RB was a favorite husband of the 80’s, handsome, fun, financially stable, good common sense, but he had custody of a daughter who was hell on wheels from age 10 to 13, when I finally said “enough.”  I was so NOT made to be a mom.  From the day they moved out, we’ve never spoken.  He no longer lives in town.  I’m sure I owe him many an apology. In 2015 I was glad to reconnect with his daughter on Facebook.

MD was a very fun favorite boyfriend of the 80’s.  He was a bartender and server at an upscale restaurant and all his fellow workers were very fun, get off work at midnight and party people.  Peter Pan at his finest.  We had a blast together.  His downfall was he began doing coke and I’m kinda square and think that’s a bad drug.  His story is I tossed him out.  My story is it took me three days to find him to give him his stuff back.  We’re friends still and speak from time to time.

Who else? There was CR who had a 9 to 5 job and was interested in many of the things I was.  We spent hours talking on topics and just hanging out together in the evenings.  We are both interested in personal growth and so early on told each other what our bad habits in past relationships have been.  He told me he had self esteem issues and in the past had allowed women to take care of him.  That tipped the balance of power and changed how he felt about them, and made him lose respect for them.  He did not drink or drug but spent a lot of time gambling at a local club.  He always had money problems.  A few months in, a week after I told him I wasn’t going to pay for everything all the time anymore, he sent me an email saying he did not want to spend time with me anymore.  Rejection is protection.  Years later, we’re still friends.

DG was a real favorite, kind, sensitive, thoughtful, caring, industrious, smart, creative, fun, adventurous.  His downfall was wrong time, wrong place.  I was going through a period of wanting solitude and he was coming out of a period of solitude, wanting a forever partner. I wanted to want that.  He married a mutual friend and they are both very good friends of mine and we speak often.
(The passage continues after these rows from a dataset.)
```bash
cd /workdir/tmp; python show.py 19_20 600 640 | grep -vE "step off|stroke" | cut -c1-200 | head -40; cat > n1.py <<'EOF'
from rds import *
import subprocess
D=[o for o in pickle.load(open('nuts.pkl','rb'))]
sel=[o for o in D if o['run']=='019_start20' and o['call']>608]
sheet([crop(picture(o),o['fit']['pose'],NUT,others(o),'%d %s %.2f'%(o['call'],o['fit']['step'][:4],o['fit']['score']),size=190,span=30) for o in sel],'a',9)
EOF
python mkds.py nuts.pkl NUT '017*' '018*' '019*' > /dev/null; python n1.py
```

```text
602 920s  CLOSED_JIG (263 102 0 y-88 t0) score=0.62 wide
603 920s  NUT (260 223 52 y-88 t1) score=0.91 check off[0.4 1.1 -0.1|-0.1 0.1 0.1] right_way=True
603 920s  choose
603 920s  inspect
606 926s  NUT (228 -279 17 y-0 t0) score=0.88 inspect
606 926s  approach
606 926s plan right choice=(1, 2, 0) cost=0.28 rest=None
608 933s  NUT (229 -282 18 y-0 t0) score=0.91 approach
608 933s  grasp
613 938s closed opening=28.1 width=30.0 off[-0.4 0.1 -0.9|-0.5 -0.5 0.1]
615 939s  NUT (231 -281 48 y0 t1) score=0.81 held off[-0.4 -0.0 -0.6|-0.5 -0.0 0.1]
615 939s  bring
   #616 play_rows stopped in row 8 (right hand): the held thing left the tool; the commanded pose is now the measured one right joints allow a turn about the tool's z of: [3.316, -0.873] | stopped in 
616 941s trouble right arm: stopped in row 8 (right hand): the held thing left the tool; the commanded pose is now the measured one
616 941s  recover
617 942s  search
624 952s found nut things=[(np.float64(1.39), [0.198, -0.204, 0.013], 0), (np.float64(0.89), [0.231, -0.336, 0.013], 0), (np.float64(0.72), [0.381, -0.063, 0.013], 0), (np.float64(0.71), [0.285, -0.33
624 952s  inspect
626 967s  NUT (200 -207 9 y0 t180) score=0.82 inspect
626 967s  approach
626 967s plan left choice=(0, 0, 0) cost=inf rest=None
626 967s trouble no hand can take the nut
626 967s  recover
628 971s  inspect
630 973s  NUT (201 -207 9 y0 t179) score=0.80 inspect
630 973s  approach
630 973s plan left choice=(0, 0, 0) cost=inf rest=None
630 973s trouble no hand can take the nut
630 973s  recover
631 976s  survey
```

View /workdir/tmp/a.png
MB was the most recent, we had gardening and native plants in common, we had fun doing a newsletter together and we liked the same kind of music.  He told me he didn’t drink alcohol and that he took prescription drugs for depression.  His downfall was he could be very pessimistic and oh, right, showing up drunk at my door, after being told Don’t show up drunk, call and cancel and it will be cool.  My bad was not letting him know the first time how serious I was, especially since he combines the rx and drinking. After the second time, I told him I wouldn’t do that again.  We’re still friends and speak from time to time.

They were all the perfect boyfriend at the time. It took me a long time to realize that boyfriends don’t have to turn into husbands and marriage doesn’t have to last forever and fighting doesn’t mean you get divorced.  I’ve learned to just enjoy the Now, whatever is in my Now at the time.  That means whether I have a Valentine or not.

And mostly I don’t have a Valentine because I’ve learned: if it ain’t broke, don’t try to fix it.